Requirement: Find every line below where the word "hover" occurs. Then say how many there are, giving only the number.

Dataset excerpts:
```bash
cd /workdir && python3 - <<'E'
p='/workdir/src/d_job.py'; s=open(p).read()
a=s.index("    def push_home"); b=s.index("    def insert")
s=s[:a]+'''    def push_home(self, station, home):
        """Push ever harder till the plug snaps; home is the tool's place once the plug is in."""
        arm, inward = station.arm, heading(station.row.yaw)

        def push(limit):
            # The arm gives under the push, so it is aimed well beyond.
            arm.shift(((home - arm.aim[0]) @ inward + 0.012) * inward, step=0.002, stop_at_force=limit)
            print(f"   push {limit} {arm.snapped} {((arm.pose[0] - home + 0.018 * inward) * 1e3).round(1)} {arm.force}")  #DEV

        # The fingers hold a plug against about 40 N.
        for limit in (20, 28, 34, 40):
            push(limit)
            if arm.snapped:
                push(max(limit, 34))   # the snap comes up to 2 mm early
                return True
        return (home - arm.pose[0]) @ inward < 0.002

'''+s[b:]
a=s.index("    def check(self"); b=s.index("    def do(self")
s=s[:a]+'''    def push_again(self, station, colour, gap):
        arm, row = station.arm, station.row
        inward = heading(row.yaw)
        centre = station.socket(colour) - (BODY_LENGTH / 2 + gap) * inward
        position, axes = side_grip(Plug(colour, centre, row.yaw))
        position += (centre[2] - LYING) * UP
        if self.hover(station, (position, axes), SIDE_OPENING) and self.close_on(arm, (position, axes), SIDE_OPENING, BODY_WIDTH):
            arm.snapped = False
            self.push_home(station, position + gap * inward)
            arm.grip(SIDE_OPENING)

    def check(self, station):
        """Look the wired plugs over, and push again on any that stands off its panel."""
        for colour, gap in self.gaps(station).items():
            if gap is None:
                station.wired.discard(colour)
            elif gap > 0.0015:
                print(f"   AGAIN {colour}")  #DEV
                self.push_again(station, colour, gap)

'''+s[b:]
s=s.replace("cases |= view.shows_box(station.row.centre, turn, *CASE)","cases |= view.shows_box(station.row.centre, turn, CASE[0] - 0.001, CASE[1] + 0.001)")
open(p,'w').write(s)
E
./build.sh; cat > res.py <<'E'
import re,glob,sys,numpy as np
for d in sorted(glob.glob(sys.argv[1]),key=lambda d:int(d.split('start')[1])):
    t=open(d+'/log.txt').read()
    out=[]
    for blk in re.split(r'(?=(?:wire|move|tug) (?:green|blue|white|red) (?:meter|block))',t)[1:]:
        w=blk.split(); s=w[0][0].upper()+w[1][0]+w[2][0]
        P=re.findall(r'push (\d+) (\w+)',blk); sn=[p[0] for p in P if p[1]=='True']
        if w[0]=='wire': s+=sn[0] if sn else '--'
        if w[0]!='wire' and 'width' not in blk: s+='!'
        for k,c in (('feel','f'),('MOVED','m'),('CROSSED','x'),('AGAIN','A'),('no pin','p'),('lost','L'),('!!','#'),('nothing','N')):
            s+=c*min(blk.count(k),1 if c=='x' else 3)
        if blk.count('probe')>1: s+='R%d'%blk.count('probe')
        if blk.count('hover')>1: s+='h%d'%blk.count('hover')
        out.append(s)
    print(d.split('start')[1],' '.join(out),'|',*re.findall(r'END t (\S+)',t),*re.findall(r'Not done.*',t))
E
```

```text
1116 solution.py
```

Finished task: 2